I use flashing when the highlights just can't make it with normal printing. I'm usually pretty close as I am careful NOT to overdevelop my film so the amount I need to pre-expose does not necessarily lower the overall contrast. Done right, the pre-exposure should only effect the very high print values. The only other reason I have done flashing was in college, and we were pretty lit.

R.

-- ricardo (ricardospanks1@yahoo.com), October 31, 2001.


Flashing will reduce the overall contrast of the print because the flashed paper will require less main exposure to render the highlight details you want. This means the shadow portions of the print will print slightly lighter. The key to using the technique is to determine the exposure threshold of the paper you are using and flash the paper up to that threshold, the point at which visible tone on the paper can be seen.

-- James Chinn (Jim1341@dellEpro.com), October 31, 2001.

Not sure, James. Most of the time I've used the same exposure for the flashed paper as before flashing. The very small pre-exposure will be just enough to bring in some detail to the high values that were missing before flashing. However, the very small pre-exposure is insignificant to the comparitively very large exposure the low values receive. If the picture is composed of a predominance of high values, it is possible that the flashing will have some small effect on the VIII-VI print values, but it is still possible to up the contrast filter a half grade to take care of this and not negate the pre-exposure. I think the key is finding that exact threshold exposure and getting as close as possible to it. Also, you have to keep in mind that you need to pre-expose in the same manner as was used to determine the threshold value, ie 8 half second exposures rather than one single 4 second exposure. RICARRRRRRRRRRRRRRRRRRRRRRRRRRRRRDO.

-- r (ricardospanks1@yahoo.com), November 01, 2001.

"This means the shadow portions of the print will print slightly lighter"
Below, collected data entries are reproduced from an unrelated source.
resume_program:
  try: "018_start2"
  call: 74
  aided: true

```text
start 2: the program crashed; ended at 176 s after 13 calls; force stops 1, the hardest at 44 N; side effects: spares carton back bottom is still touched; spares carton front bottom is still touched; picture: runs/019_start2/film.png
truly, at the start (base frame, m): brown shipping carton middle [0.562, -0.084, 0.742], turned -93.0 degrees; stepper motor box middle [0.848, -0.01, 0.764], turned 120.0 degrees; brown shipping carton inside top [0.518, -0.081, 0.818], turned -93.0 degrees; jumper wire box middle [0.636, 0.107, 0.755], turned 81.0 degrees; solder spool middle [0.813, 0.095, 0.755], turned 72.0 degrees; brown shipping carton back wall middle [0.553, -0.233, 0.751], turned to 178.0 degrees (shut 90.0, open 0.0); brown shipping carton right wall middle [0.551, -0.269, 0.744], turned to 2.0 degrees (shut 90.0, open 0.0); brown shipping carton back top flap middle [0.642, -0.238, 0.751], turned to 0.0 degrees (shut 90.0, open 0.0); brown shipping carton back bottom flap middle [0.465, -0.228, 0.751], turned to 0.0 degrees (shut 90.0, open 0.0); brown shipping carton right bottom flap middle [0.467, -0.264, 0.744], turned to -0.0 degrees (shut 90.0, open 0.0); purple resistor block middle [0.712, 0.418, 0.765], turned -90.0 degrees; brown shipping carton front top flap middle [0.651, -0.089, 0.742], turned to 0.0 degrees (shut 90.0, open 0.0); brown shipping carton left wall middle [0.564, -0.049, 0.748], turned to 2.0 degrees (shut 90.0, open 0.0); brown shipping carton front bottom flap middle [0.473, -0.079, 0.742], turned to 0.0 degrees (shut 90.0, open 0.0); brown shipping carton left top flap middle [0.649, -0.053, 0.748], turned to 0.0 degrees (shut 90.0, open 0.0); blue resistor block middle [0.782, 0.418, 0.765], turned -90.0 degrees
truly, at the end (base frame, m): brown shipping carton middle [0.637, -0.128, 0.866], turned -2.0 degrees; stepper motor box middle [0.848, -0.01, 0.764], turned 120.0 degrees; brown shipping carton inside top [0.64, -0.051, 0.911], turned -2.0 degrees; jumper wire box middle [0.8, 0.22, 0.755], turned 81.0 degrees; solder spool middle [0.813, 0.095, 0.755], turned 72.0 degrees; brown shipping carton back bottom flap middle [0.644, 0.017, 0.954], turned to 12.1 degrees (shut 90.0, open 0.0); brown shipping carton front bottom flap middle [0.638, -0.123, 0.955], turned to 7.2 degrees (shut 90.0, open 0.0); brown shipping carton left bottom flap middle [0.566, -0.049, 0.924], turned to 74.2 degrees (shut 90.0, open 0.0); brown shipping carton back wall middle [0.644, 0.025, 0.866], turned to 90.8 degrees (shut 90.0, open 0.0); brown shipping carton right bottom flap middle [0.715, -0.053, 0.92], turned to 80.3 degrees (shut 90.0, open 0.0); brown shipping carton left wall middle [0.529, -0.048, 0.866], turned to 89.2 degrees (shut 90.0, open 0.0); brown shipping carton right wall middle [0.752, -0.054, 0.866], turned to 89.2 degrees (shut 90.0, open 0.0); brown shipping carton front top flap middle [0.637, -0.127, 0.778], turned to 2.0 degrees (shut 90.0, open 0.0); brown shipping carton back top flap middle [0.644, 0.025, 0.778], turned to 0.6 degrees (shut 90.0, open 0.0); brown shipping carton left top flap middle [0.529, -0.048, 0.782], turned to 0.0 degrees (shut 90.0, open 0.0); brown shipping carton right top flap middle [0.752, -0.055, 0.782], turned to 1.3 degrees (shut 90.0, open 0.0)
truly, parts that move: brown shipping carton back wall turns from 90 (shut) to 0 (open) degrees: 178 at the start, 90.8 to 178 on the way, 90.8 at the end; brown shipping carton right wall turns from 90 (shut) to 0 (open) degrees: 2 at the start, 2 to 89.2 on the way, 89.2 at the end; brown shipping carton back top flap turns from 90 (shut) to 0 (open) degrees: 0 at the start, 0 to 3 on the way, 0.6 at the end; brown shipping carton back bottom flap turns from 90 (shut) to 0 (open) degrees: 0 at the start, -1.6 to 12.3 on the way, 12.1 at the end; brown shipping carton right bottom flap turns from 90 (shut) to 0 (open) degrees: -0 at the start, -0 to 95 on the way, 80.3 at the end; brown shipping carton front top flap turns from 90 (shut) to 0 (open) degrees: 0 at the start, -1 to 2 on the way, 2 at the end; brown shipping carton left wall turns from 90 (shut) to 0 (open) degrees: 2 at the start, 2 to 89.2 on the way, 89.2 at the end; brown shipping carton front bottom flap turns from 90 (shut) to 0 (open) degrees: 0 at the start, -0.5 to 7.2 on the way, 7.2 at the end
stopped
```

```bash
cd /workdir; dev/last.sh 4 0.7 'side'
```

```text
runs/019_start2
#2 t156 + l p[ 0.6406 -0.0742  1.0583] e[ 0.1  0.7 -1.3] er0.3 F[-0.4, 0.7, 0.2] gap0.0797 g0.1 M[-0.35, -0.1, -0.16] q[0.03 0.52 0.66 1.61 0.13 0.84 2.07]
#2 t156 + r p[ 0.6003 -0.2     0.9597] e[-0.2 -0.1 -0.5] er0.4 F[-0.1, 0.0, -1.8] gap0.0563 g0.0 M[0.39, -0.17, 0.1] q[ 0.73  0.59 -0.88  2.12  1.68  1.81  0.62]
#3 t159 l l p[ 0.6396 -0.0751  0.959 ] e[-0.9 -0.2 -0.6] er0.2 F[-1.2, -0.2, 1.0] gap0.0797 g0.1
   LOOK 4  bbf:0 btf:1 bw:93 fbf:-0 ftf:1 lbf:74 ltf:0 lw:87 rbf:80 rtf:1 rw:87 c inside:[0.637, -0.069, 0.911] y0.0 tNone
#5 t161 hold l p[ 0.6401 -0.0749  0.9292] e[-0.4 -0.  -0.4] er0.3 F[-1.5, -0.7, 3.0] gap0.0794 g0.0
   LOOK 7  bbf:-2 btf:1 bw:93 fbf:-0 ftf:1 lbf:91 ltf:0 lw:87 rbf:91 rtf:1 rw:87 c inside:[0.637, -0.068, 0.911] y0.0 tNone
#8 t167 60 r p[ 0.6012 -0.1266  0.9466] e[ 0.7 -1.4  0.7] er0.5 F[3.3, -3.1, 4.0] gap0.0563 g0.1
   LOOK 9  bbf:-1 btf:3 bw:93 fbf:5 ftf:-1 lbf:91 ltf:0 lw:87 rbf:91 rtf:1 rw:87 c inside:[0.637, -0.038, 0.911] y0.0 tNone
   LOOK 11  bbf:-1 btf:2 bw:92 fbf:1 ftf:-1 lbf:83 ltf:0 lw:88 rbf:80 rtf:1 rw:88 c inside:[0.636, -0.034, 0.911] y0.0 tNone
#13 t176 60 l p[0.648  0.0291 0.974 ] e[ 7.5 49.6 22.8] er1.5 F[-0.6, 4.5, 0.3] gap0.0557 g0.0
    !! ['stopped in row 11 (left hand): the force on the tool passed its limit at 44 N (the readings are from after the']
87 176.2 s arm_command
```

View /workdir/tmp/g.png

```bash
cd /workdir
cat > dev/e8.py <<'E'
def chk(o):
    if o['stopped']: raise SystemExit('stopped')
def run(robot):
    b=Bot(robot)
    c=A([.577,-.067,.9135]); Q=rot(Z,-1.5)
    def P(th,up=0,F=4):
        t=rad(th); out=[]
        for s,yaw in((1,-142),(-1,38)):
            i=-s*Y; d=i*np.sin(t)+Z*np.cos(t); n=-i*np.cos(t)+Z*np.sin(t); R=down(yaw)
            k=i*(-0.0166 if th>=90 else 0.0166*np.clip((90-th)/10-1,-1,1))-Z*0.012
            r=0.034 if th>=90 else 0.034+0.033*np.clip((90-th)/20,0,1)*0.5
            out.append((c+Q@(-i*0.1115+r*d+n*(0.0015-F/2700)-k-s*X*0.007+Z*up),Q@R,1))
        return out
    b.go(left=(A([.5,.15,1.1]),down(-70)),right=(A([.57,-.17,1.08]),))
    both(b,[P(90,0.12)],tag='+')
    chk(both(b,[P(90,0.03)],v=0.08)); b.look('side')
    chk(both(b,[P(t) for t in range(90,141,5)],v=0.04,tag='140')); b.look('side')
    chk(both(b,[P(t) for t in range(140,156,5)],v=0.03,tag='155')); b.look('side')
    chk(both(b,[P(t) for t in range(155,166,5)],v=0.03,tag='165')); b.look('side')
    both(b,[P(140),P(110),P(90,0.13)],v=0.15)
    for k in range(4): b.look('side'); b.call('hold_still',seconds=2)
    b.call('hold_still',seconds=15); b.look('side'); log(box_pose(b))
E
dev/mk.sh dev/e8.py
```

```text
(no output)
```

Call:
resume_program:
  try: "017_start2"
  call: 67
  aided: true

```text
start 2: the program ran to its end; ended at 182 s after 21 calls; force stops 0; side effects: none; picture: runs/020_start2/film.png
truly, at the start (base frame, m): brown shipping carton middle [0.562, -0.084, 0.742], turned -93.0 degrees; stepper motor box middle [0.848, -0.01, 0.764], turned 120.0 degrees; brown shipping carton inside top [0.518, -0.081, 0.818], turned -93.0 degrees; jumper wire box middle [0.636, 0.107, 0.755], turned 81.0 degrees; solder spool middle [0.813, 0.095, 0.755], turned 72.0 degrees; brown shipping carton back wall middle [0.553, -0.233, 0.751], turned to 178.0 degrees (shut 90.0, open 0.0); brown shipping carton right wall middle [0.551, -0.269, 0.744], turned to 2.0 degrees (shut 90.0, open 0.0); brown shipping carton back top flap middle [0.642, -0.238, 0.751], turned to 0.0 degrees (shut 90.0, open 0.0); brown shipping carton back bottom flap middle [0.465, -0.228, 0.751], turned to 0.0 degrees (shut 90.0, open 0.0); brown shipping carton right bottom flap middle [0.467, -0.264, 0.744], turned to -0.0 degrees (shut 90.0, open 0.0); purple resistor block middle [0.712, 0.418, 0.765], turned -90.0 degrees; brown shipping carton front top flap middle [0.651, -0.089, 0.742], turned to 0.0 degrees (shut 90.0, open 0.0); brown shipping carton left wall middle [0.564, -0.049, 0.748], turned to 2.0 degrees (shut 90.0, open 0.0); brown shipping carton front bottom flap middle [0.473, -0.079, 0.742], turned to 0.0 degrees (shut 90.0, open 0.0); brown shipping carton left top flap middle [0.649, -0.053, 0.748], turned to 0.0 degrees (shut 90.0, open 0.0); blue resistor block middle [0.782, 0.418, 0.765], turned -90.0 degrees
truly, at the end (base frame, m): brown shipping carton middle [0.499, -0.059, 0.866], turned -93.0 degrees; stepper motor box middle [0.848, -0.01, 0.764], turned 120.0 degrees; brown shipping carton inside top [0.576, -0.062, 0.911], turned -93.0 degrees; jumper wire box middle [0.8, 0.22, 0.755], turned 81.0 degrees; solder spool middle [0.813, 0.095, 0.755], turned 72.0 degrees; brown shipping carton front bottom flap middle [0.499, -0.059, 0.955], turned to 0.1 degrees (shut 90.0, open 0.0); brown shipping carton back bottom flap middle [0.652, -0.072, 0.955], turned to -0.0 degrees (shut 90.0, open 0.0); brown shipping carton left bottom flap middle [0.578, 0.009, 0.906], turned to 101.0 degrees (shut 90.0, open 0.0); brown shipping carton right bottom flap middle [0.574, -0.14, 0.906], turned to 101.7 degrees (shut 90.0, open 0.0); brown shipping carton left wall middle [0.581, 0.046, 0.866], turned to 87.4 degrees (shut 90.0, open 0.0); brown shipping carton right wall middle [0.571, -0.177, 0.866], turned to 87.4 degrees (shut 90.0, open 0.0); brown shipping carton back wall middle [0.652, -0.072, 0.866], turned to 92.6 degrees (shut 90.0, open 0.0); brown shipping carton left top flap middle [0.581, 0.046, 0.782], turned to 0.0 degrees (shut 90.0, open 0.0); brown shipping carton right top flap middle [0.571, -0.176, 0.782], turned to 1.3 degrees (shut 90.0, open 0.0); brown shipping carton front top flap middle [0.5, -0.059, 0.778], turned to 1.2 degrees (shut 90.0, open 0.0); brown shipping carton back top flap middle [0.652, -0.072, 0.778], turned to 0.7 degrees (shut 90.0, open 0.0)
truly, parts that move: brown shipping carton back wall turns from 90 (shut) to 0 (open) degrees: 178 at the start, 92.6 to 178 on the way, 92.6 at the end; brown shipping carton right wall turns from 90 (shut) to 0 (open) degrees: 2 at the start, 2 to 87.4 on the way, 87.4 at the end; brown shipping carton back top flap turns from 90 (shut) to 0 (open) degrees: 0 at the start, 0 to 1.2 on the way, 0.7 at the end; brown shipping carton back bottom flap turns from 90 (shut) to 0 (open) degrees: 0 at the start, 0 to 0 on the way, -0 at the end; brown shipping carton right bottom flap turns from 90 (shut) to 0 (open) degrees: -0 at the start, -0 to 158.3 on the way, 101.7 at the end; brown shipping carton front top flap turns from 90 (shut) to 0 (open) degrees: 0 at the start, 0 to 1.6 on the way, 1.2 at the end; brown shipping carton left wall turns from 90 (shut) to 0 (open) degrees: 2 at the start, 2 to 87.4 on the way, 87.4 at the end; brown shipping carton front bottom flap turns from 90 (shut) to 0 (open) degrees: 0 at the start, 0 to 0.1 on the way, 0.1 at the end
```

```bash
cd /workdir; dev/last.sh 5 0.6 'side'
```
Having never flashed before, I haven't a clue, but I have to say this sounds anti-intuitive. How can shadow areas of prints be lightened with the ADDITION of exposure by way of flashing? Maybe I'm missing the whole principle behind the process.

-- Michael Veit (pocoveit@yaahoo.com), November 01, 2001.


It is KC. I asked the question and I wonder as Michael does about the overall contrast. I tried it and I noticed the highlights do render more detail with flashing but I did not notice a much of a change in the shadow areas. My understanding at this point is it is easier to flash rather than burn in for multiple areas of Zone Vll-Vlll and that different amounts of flashing time(within reason so there is not fogging) can begin to bring in gray to the highlights and that way the contrast is lowered. Anyone else? I just tried it and observed. Not sure I understand it. KC

-- kc (dogdishz@prodigy.net), November 01, 2001.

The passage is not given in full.